According to a press release put out by Contraception Research and Development (CONRAD), one of the research firms involved in the study, the treatment had a 96% success rate among the 320 male participants (and their non-pregnant partners), with over 75% of participants stating that they are satisfied with the treatment and would continue to use it, but came with some side effects:

“The regimen led to a near-complete and reversible suppression of spermatogenesis, or sperm production. The contraceptive efficacy compared favourably to other reversible methods available for men. However, the frequency of side effects was relatively high, which included: acne, injection site pain, increased libido, and mood disorders. Due to these adverse events, the study was terminated before its completion.”

The study was halted on the recommendation of the independent committee established by CONRAD and the World Health Organization. This has lead a number of media outlets to put forth the assertion that the research has been entirely halted because the men involved didn’t think that the side-effects were worth it, despite the fact that many female-only contraception options currently on the market have very similar side-effects. The resulting “men need to toughen up and deal with the side effects women already deal with” narrative has lead to a number of misconceptions I’d like to clear up:

First of all, the pill was originally approved for use in 1960 – a year before sweeping reforms in the FDA’s drug approval process lead to much tighter regulations on drug control trials. The number of women participating in the original trials, as well as the short length of time they were studied, has lead many to criticize the pill’s original approval as hasty. In the intervening timeframe we have seen a number of studies examining the potential health risks (notably blood clots and potential long-term susceptibility to mood disorders such as depression) associated with the pill.

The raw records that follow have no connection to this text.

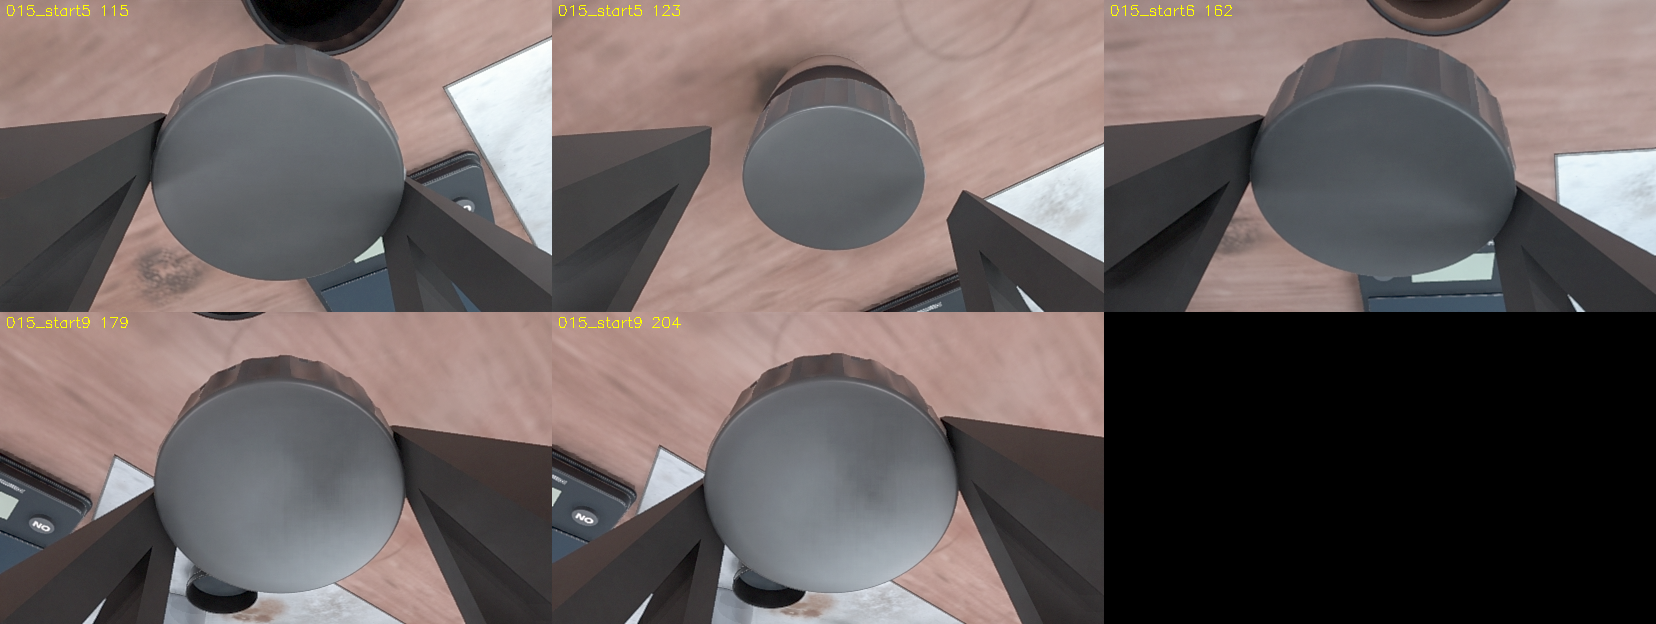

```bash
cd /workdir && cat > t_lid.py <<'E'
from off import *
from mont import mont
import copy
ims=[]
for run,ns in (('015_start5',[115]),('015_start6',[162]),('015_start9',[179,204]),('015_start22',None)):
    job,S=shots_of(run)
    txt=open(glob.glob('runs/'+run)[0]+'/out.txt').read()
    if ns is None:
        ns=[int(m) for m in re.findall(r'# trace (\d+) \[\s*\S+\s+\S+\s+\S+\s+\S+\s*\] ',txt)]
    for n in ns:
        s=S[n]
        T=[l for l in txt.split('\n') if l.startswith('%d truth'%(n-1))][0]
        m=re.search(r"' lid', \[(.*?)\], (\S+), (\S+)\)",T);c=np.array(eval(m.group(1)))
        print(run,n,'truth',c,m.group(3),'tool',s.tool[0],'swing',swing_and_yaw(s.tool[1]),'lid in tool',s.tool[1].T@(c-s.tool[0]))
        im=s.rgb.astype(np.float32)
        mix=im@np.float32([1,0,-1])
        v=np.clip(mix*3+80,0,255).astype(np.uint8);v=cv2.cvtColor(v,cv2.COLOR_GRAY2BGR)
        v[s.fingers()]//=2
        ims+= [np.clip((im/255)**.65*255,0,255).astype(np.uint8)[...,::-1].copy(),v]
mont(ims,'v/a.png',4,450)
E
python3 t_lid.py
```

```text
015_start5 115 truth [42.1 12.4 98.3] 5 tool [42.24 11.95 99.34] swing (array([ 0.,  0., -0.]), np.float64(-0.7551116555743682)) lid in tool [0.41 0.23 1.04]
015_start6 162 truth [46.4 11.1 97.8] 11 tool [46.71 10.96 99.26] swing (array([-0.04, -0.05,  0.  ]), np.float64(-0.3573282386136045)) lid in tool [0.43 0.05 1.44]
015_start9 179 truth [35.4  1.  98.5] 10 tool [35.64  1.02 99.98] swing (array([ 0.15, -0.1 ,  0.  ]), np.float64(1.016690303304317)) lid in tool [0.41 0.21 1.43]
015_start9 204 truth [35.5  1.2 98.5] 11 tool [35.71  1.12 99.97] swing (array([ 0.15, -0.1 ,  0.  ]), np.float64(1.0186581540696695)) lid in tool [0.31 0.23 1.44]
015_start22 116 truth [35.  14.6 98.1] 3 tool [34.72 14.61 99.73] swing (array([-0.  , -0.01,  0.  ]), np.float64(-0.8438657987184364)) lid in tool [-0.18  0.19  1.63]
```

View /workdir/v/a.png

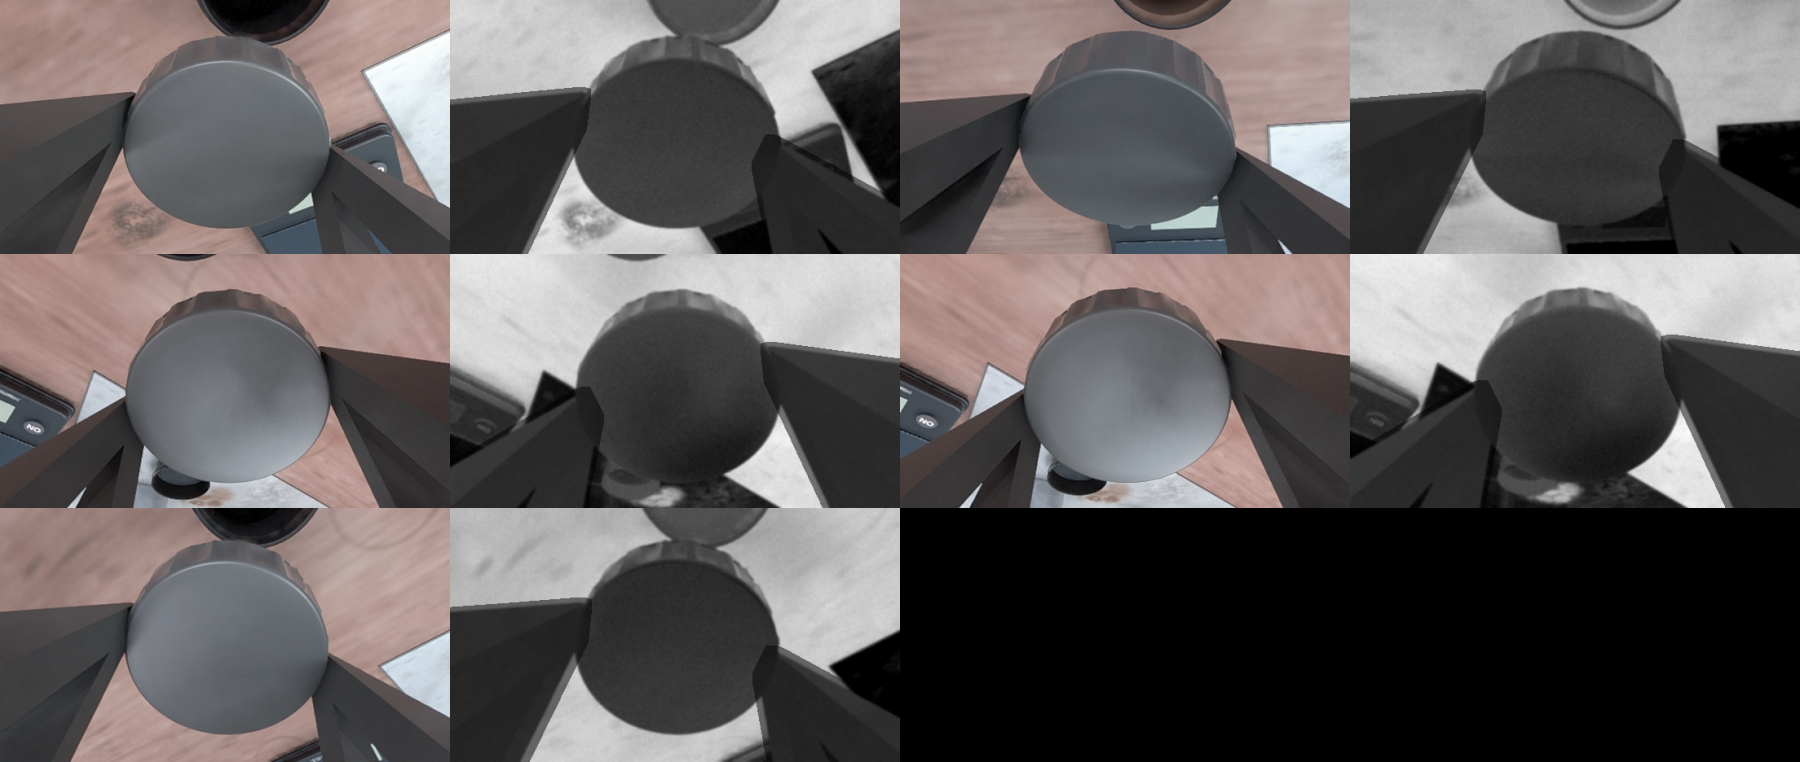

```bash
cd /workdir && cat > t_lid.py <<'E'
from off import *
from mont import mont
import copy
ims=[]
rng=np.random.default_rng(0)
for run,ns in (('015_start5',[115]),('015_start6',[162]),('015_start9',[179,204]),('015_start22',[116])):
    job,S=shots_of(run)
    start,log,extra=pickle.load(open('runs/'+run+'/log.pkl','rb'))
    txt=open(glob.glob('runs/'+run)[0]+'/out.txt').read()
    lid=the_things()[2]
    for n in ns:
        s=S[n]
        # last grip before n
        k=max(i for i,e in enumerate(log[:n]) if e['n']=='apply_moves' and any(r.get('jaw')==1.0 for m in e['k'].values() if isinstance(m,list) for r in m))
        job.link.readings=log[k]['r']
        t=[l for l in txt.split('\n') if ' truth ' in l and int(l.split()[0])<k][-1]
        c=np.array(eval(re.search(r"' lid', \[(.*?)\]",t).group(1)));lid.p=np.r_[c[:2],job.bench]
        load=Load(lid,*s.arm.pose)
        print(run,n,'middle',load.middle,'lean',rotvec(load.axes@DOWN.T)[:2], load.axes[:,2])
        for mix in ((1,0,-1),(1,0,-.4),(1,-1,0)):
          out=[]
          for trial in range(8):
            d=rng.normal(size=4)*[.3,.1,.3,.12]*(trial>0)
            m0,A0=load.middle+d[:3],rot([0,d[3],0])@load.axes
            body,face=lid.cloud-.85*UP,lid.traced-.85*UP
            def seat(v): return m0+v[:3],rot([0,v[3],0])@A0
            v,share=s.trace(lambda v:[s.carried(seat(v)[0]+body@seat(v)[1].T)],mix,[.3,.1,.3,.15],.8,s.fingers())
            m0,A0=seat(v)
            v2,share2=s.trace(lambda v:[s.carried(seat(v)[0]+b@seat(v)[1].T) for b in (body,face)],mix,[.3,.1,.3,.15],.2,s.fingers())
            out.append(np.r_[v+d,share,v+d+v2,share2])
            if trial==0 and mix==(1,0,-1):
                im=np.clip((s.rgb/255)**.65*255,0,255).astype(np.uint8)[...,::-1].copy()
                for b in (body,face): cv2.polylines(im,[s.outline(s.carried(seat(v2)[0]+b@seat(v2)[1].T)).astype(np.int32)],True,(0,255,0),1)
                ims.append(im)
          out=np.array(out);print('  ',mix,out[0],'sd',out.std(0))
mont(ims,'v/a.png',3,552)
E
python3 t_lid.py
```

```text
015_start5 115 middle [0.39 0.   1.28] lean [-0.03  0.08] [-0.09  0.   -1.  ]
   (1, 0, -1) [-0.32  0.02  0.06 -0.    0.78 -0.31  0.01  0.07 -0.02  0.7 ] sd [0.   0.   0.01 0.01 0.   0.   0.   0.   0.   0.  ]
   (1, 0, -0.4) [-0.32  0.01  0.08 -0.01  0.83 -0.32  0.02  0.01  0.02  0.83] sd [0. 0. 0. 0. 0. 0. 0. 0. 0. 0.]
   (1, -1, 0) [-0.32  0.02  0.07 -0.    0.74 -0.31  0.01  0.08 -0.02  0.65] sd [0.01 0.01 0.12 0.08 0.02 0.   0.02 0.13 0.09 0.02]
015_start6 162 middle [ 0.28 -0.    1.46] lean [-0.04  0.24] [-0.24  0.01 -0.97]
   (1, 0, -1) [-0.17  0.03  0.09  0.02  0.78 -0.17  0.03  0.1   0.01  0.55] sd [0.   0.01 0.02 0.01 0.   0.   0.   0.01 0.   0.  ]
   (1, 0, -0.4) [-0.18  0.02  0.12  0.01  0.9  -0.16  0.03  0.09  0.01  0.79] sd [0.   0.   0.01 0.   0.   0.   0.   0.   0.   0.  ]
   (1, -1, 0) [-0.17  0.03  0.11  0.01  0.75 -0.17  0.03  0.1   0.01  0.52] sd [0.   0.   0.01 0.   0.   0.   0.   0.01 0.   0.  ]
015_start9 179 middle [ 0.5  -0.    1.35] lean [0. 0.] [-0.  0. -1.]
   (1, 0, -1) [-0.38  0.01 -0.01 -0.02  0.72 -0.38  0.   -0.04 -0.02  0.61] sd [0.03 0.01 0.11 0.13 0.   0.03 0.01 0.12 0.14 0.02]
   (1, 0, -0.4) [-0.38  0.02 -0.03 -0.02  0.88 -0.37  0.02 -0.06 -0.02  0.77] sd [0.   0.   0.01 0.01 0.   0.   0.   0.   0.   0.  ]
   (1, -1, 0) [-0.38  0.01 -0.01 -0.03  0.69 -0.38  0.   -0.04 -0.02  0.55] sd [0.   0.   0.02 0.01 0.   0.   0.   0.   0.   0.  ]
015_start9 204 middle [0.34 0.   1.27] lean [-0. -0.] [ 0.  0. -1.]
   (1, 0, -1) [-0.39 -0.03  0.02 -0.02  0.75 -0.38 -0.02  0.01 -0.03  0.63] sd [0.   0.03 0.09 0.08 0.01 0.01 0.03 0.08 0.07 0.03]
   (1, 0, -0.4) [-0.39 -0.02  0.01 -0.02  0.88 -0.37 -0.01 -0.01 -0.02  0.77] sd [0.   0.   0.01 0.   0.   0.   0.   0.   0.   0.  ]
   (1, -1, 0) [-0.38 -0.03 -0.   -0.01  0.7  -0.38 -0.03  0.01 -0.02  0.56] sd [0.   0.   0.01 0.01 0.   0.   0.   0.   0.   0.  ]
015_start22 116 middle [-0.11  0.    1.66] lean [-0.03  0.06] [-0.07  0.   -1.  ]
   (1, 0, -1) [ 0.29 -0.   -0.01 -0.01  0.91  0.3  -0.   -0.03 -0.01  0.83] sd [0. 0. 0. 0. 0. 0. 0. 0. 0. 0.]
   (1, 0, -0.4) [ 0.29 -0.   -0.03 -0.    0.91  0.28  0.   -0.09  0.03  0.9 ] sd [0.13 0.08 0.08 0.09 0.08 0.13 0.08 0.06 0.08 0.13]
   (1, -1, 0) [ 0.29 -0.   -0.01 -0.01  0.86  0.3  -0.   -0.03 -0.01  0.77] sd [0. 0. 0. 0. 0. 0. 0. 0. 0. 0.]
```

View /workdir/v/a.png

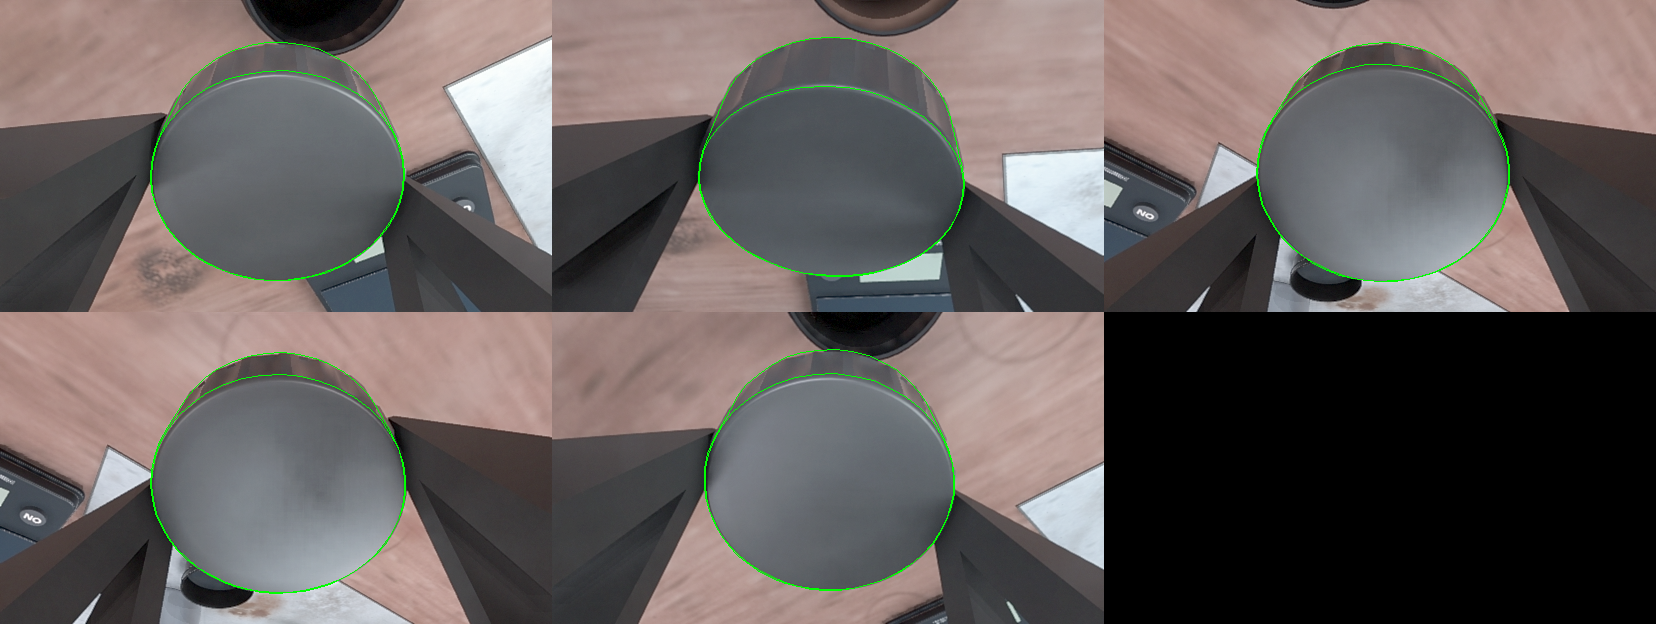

Secondly, research in the area of male birth control has not been “halted” as a result of this study’s premature termination; the study was a Phase II trial (the second of the three phases of drug testing prior to release to a market), and was never meant to develop a marketable product in the first place, only to evaluate the effectiveness and safety of one currently in the middle of development. In fact, researchers have hailed the results as a great breakthrough in a field that has been largely stagnate for 40+ years, and the scientists involved hope that future research will continue these developments. The press release even states that “given the efficacy and acceptability of this method, despite side effects, there continues to be a strong rationale for continuing research.”

So although it is certainly unfair to have women continue to take a product with unpleasant and potentially unsafe side-effects while the male version receives additional safety reviews, this is the product of a very different historic and scientific climate than exists today, and this clinical trial is simply trying to avoid repeating the missteps of the past. Yes, there is an undeniable, unequal burden of contraception placed on women, but I find it unfair to disparage the results of a study which is being conducted with the express goal of eventually bridging this gap.